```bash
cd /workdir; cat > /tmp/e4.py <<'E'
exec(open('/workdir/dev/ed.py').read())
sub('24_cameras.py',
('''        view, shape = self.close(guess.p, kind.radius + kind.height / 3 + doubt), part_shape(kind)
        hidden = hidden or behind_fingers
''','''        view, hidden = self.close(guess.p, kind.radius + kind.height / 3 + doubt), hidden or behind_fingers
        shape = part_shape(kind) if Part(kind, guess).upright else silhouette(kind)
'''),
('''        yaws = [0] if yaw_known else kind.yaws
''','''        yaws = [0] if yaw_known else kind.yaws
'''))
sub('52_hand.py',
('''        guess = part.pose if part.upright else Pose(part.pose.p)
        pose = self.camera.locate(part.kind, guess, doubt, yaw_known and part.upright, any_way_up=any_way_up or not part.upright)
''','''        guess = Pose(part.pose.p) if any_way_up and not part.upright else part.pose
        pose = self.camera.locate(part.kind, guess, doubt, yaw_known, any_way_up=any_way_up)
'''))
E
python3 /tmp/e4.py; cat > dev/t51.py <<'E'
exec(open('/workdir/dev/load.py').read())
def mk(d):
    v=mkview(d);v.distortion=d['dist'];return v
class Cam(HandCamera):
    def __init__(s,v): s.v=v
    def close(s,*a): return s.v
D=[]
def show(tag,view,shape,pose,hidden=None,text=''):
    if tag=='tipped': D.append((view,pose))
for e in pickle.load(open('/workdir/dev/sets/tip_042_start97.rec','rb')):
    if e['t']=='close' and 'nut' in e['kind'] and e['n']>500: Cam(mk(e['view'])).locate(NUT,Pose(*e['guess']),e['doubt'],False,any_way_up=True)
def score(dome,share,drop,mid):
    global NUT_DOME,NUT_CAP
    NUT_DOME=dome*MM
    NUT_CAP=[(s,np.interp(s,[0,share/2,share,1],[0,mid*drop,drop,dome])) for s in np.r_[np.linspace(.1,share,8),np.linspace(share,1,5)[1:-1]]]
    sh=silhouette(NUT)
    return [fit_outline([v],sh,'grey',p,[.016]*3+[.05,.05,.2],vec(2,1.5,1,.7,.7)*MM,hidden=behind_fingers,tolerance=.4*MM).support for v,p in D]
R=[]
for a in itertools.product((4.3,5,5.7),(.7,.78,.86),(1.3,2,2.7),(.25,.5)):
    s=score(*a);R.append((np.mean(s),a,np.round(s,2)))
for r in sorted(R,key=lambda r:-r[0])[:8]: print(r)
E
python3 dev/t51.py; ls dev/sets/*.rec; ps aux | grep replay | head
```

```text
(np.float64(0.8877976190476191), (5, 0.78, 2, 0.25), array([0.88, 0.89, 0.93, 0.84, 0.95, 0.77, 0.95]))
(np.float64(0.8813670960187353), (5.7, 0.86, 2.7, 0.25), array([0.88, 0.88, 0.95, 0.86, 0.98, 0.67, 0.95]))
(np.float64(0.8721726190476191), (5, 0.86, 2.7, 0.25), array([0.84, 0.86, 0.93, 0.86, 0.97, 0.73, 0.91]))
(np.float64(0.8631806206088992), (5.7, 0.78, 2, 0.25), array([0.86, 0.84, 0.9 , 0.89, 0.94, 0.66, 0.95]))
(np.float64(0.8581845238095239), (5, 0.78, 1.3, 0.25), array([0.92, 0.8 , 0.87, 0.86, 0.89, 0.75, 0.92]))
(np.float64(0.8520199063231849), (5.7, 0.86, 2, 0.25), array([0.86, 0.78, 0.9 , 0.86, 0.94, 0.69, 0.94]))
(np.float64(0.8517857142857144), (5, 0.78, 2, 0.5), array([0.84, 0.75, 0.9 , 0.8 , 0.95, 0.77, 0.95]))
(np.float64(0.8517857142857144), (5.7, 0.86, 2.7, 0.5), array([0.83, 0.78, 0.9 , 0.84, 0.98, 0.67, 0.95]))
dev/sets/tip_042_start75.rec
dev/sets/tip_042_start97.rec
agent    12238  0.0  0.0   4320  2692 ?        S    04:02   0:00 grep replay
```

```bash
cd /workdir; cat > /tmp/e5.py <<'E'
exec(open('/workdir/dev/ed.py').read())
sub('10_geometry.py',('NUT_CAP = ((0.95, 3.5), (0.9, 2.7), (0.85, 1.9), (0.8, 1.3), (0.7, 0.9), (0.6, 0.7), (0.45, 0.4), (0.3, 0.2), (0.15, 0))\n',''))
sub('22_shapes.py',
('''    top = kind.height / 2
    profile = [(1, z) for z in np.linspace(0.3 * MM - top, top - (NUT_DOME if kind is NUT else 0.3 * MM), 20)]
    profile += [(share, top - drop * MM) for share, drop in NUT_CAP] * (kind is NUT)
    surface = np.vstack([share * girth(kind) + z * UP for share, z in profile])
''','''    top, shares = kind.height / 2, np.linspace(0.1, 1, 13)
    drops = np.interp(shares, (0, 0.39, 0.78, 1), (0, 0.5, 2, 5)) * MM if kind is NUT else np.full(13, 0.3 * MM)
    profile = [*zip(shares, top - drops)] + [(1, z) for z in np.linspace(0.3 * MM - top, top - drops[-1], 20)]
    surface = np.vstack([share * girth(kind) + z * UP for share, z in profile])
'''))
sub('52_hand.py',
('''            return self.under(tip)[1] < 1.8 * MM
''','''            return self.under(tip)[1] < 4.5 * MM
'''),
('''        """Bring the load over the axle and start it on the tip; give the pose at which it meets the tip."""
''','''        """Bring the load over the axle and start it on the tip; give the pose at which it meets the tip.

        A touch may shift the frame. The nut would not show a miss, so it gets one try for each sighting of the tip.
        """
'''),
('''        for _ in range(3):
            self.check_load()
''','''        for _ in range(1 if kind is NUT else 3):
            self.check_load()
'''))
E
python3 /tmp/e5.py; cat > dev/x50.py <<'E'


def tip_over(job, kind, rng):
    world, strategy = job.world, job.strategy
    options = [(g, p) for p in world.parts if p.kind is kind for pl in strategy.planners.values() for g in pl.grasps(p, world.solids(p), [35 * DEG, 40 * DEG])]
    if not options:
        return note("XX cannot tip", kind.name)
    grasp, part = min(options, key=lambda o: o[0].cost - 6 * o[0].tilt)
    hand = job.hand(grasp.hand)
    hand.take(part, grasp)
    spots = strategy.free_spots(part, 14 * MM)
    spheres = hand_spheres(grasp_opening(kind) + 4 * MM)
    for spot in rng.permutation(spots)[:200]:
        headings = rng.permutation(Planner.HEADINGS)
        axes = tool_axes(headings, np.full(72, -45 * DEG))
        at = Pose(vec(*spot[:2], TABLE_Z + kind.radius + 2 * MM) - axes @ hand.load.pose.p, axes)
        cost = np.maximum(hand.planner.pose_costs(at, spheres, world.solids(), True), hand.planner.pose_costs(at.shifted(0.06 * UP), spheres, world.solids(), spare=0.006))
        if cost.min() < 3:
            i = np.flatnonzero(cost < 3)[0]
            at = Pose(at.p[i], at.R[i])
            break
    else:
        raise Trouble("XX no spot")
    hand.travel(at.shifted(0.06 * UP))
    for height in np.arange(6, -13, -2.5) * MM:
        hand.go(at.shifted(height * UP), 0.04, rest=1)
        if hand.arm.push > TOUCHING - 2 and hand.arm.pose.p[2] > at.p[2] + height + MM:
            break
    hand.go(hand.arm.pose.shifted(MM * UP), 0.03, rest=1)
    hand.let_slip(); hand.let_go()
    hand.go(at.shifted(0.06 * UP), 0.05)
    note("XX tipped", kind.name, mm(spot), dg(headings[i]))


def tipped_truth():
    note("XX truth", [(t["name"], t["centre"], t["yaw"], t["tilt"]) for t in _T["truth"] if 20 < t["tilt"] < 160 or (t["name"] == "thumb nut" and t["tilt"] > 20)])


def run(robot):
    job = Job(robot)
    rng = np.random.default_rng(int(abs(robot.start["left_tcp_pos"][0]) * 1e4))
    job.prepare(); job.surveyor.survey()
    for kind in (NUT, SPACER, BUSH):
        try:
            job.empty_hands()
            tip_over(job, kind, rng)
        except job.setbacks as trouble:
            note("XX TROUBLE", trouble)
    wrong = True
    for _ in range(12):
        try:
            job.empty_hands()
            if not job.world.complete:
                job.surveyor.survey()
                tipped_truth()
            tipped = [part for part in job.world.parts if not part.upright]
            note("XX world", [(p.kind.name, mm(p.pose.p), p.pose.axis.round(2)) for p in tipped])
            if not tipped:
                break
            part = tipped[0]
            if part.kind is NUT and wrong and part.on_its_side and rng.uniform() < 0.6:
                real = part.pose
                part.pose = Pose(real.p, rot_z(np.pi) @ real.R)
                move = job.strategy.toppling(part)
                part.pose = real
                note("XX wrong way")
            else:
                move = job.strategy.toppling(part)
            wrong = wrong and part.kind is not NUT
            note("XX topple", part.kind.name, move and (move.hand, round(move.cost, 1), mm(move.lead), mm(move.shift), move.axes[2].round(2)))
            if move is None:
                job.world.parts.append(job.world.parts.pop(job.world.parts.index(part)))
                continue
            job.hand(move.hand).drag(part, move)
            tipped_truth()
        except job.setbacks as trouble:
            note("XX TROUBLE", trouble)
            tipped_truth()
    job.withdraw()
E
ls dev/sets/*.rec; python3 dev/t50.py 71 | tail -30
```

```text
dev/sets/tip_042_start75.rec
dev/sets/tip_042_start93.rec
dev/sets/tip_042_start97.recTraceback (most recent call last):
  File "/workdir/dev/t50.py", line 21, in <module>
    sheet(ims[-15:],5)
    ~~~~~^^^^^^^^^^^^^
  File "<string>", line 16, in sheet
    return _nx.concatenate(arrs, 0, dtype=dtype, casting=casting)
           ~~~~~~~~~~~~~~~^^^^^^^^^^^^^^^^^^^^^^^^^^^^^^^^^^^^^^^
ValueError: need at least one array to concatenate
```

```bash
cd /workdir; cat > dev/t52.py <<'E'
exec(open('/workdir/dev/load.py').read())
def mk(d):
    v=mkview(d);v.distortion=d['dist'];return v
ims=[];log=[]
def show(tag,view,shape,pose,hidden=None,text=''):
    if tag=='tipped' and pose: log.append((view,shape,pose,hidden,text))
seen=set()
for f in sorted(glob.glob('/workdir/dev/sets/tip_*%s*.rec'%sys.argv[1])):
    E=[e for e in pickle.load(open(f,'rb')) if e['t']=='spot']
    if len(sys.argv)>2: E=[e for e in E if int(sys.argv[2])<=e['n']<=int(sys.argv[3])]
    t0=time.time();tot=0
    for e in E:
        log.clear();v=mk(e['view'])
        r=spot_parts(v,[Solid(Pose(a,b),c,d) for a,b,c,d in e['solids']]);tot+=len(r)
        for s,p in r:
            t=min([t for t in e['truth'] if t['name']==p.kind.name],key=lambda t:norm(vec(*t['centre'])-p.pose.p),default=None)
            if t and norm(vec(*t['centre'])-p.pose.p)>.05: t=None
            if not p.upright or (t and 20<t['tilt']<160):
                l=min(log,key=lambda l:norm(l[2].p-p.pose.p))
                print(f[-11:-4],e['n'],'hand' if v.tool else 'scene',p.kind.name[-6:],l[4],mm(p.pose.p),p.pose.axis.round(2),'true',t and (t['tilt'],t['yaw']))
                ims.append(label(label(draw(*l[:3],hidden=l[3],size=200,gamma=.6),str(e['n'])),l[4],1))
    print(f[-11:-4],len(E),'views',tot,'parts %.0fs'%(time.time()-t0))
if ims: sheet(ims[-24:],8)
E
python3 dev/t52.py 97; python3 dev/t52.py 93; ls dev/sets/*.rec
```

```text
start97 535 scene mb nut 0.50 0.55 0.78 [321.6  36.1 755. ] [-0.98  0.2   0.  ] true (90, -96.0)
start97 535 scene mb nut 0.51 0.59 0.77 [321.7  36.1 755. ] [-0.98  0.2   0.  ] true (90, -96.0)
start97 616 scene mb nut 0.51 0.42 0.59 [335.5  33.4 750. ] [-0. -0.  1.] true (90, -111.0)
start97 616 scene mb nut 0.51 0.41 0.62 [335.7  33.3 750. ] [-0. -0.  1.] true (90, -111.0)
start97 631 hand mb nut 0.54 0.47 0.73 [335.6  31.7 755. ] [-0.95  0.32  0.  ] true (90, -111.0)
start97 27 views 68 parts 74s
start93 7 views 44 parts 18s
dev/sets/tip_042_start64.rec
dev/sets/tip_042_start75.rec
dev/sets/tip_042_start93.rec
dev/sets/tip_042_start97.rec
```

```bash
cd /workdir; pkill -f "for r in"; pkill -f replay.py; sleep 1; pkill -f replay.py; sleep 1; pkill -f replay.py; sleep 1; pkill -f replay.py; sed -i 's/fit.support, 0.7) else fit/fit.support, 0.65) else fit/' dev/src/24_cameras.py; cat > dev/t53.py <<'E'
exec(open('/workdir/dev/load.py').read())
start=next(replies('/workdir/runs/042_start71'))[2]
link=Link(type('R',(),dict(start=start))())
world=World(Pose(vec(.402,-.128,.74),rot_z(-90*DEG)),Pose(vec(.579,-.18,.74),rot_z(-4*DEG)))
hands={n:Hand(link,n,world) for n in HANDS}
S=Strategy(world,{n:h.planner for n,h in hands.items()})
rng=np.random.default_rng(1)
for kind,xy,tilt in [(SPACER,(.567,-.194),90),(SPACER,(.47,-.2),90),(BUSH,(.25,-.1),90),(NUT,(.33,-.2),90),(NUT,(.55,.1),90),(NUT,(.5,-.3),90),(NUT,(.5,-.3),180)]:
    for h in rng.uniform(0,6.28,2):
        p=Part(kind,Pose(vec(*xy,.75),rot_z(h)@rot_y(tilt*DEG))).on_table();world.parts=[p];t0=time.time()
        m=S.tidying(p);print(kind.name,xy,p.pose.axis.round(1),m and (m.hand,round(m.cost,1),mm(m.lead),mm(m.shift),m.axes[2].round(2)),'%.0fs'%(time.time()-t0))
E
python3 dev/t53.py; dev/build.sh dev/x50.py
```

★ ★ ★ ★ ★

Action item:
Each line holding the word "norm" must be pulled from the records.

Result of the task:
            t=min([t for t in e['truth'] if t['name']==p.kind.name],key=lambda t:norm(vec(*t['centre'])-p.pose.p),default=None)
            if t and norm(vec(*t['centre'])-p.pose.p)>.05: t=None
                l=min(log,key=lambda l:norm(l[2].p-p.pose.p))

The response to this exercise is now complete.